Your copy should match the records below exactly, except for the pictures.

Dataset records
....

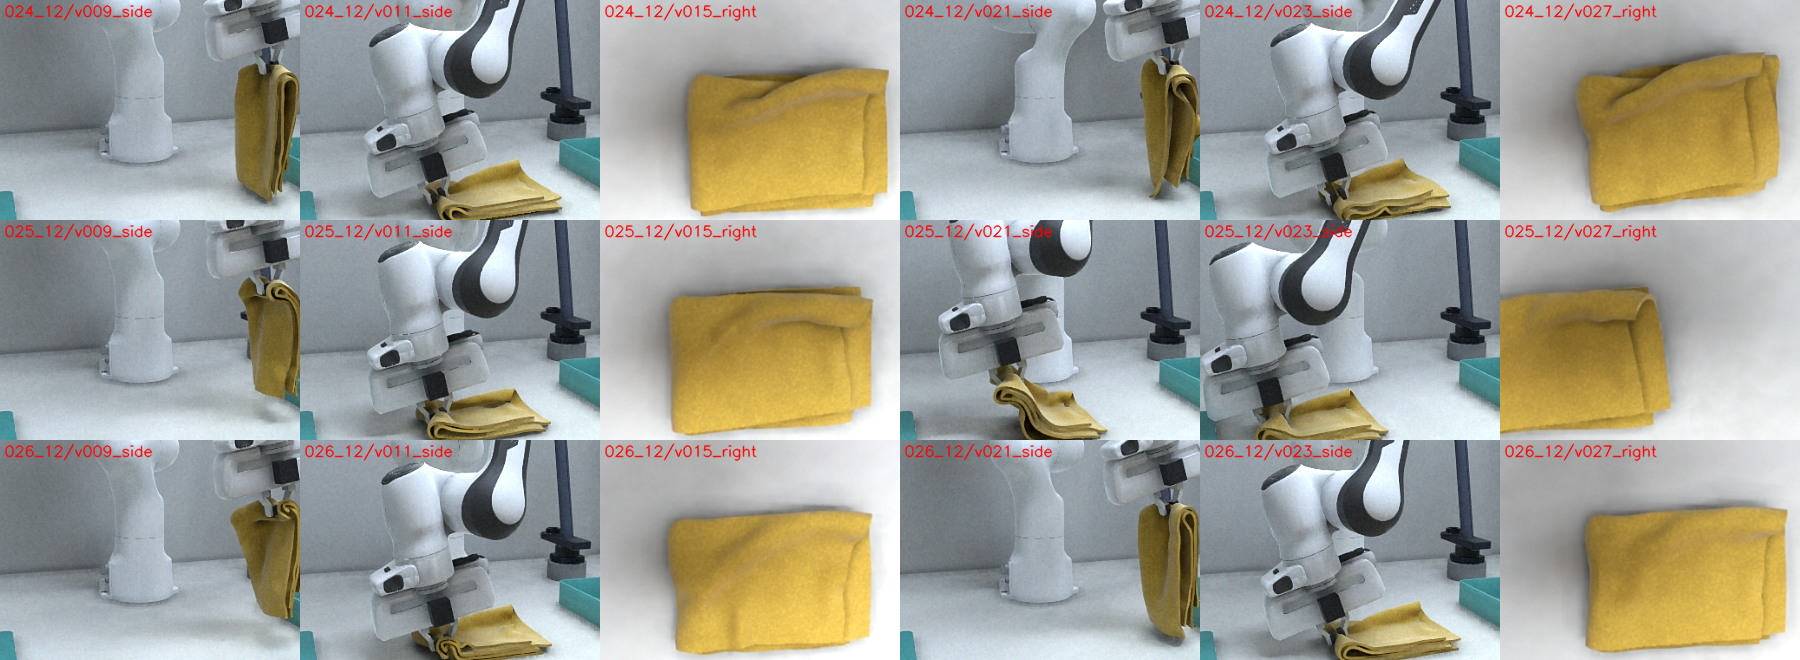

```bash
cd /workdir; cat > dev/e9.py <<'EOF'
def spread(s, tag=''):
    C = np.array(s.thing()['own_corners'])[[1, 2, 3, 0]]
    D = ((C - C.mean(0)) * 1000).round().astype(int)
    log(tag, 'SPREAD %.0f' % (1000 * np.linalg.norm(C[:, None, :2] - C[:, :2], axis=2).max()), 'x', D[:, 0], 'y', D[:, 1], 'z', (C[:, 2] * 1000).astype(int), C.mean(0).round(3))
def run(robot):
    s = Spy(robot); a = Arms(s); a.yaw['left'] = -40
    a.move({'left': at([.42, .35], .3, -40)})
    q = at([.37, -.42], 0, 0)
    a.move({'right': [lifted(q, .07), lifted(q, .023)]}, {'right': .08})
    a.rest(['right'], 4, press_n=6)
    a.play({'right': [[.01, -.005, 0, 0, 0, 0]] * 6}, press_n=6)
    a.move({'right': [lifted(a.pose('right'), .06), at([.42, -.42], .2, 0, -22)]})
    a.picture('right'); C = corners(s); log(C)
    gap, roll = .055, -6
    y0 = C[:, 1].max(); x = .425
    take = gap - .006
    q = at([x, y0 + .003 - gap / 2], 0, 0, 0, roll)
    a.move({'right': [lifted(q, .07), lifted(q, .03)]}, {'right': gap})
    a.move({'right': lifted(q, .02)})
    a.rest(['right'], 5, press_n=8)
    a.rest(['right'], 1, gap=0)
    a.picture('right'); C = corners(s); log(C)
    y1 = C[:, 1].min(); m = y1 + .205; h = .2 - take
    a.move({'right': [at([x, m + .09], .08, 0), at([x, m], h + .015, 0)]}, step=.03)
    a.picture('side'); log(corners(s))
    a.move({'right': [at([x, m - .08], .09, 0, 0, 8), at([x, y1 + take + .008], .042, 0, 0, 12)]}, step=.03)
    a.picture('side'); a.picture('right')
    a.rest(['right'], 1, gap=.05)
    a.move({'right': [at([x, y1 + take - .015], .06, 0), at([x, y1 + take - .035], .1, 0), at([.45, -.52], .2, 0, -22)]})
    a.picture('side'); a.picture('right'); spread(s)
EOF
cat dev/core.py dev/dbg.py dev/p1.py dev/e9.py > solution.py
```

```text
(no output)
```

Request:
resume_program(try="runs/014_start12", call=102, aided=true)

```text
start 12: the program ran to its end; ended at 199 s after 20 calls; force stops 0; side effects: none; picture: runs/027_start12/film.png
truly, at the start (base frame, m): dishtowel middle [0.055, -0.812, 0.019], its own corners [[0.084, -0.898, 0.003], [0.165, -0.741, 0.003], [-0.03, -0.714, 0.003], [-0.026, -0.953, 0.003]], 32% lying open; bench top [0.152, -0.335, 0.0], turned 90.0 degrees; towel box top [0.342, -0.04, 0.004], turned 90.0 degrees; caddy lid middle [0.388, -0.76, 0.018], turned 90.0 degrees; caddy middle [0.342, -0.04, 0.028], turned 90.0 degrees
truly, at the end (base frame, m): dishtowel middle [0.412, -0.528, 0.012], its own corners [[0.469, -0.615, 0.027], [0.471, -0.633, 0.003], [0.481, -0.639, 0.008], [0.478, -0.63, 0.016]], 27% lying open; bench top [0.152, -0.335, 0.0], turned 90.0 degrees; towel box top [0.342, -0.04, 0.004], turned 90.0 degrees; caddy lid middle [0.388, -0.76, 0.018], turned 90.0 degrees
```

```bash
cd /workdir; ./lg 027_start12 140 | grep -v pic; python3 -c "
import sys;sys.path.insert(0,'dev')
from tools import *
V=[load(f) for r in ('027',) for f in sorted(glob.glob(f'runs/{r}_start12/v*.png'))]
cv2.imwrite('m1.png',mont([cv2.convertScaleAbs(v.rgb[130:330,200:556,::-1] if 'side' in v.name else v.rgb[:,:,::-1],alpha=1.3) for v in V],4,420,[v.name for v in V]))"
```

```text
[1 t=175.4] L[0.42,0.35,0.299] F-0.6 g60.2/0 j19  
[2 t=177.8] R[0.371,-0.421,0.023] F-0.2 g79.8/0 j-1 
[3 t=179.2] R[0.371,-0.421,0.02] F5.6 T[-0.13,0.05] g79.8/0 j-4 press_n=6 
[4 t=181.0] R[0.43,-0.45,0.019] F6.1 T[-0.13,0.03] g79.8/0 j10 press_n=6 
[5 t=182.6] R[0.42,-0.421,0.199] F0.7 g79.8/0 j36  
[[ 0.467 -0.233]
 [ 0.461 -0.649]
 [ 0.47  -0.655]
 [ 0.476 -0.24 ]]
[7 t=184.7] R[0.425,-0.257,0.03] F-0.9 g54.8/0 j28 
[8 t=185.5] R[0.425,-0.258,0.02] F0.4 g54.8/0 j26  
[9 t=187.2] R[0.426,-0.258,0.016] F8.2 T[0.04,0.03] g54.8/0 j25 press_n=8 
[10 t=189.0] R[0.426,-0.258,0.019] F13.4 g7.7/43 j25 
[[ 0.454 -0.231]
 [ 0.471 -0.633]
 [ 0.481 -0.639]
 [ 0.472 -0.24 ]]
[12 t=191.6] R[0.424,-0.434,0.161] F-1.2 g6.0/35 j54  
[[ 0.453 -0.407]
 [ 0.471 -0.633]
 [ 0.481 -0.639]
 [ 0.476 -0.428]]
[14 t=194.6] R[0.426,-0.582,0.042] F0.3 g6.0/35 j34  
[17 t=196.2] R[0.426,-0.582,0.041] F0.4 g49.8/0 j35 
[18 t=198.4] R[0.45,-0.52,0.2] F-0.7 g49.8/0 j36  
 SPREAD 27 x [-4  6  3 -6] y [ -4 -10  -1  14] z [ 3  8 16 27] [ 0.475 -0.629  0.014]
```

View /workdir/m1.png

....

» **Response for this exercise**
```bash
cd /workdir; cat > dev/e9.py <<'EOF'
def spread(s, tag=''):
    C = np.array(s.thing()['own_corners'])[[1, 2, 3, 0]]
    D = ((C - C.mean(0)) * 1000).round().astype(int)
    log(tag, 'SPREAD %.0f' % (1000 * np.linalg.norm(C[:, None, :2] - C[:, :2], axis=2).max()), 'x', D[:, 0], 'y', D[:, 1], 'z', (C[:, 2] * 1000).astype(int), C.mean(0).round(3))
def run(robot):
    s = Spy(robot); a = Arms(s); a.yaw['left'] = -40
    a.move({'left': at([.42, .35], .3, -40)})
    q = at([.37, -.42], 0, 0)
    a.move({'right': [lifted(q, .07), lifted(q, .023)]}, {'right': .08})
    a.rest(['right'], 4, press_n=6)
    a.play({'right': [[.01, -.005, 0, 0, 0, 0]] * 6}, press_n=6)
    a.move({'right': [lifted(a.pose('right'), .06), at([.42, -.42], .2, 0, -22)]})
    a.picture('right'); C = corners(s); log(C)
    gap, roll = .055, -6
    y0 = C[:, 1].max(); x = .425
    take = gap - .006
    q = at([x, y0 + .003 - gap / 2], 0, 0, 0, roll)
    a.move({'right': [lifted(q, .07), lifted(q, .03)]}, {'right': gap})
    a.move({'right': lifted(q, .02)})
    a.rest(['right'], 5, press_n=8)
    a.rest(['right'], 1, gap=0)
    a.picture('right'); C = corners(s); log(C)
    y1 = C[:, 1].min(); m = y1 + .205; h = .2 - take
    a.move({'right': [at([x, m + .09], .08, 0), at([x, m], h + .015, 0)]}, step=.03)
    a.picture('side'); log(corners(s))
    a.move({'right': [at([x, m - .08], .09, 0, 0, 8), at([x, y1 + take + .008], .042, 0, 0, 12)]}, step=.03)
    a.picture('side'); a.picture('right')
    a.rest(['right'], 1, gap=.05)
    a.move({'right': [at([x, y1 + take - .015], .06, 0), at([x, y1 + take - .035], .1, 0), at([.45, -.52], .2, 0, -22)]})
    a.picture('side'); a.picture('right'); spread(s)
EOF
cat dev/core.py dev/dbg.py dev/p1.py dev/e9.py > solution.py
```

```text
(no output)
```

Request:
resume_program(try="runs/014_start12", call=102, aided=true)

```text
start 12: the program ran to its end; ended at 199 s after 20 calls; force stops 0; side effects: none; picture: runs/027_start12/film.png
truly, at the start (base frame, m): dishtowel middle [0.055, -0.812, 0.019], its own corners [[0.084, -0.898, 0.003], [0.165, -0.741, 0.003], [-0.03, -0.714, 0.003], [-0.026, -0.953, 0.003]], 32% lying open; bench top [0.152, -0.335, 0.0], turned 90.0 degrees; towel box top [0.342, -0.04, 0.004], turned 90.0 degrees; caddy lid middle [0.388, -0.76, 0.018], turned 90.0 degrees; caddy middle [0.342, -0.04, 0.028], turned 90.0 degrees
truly, at the end (base frame, m): dishtowel middle [0.412, -0.528, 0.012], its own corners [[0.469, -0.615, 0.027], [0.471, -0.633, 0.003], [0.481, -0.639, 0.008], [0.478, -0.63, 0.016]], 27% lying open; bench top [0.152, -0.335, 0.0], turned 90.0 degrees; towel box top [0.342, -0.04, 0.004], turned 90.0 degrees; caddy lid middle [0.388, -0.76, 0.018], turned 90.0 degrees
```

```bash
cd /workdir; ./lg 027_start12 140 | grep -v pic; python3 -c "
import sys;sys.path.insert(0,'dev')
from tools import *
V=[load(f) for r in ('027',) for f in sorted(glob.glob(f'runs/{r}_start12/v*.png'))]
cv2.imwrite('m1.png',mont([cv2.convertScaleAbs(v.rgb[130:330,200:556,::-1] if 'side' in v.name else v.rgb[:,:,::-1],alpha=1.3) for v in V],4,420,[v.name for v in V]))"
```

```text
[1 t=175.4] L[0.42,0.35,0.299] F-0.6 g60.2/0 j19  
[2 t=177.8] R[0.371,-0.421,0.023] F-0.2 g79.8/0 j-1 
[3 t=179.2] R[0.371,-0.421,0.02] F5.6 T[-0.13,0.05] g79.8/0 j-4 press_n=6 
[4 t=181.0] R[0.43,-0.45,0.019] F6.1 T[-0.13,0.03] g79.8/0 j10 press_n=6 
[5 t=182.6] R[0.42,-0.421,0.199] F0.7 g79.8/0 j36  
[[ 0.467 -0.233]
 [ 0.461 -0.649]
 [ 0.47  -0.655]
 [ 0.476 -0.24 ]]
[7 t=184.7] R[0.425,-0.257,0.03] F-0.9 g54.8/0 j28 
[8 t=185.5] R[0.425,-0.258,0.02] F0.4 g54.8/0 j26  
[9 t=187.2] R[0.426,-0.258,0.016] F8.2 T[0.04,0.03] g54.8/0 j25 press_n=8 
[10 t=189.0] R[0.426,-0.258,0.019] F13.4 g7.7/43 j25 
[[ 0.454 -0.231]
 [ 0.471 -0.633]
 [ 0.481 -0.639]
 [ 0.472 -0.24 ]]
[12 t=191.6] R[0.424,-0.434,0.161] F-1.2 g6.0/35 j54  
[[ 0.453 -0.407]
 [ 0.471 -0.633]
 [ 0.481 -0.639]
 [ 0.476 -0.428]]
[14 t=194.6] R[0.426,-0.582,0.042] F0.3 g6.0/35 j34  
[17 t=196.2] R[0.426,-0.582,0.041] F0.4 g49.8/0 j35 
[18 t=198.4] R[0.45,-0.52,0.2] F-0.7 g49.8/0 j36  
 SPREAD 27 x [-4  6  3 -6] y [ -4 -10  -1  14] z [ 3  8 16 27] [ 0.475 -0.629  0.014]
```

View /workdir/m1.png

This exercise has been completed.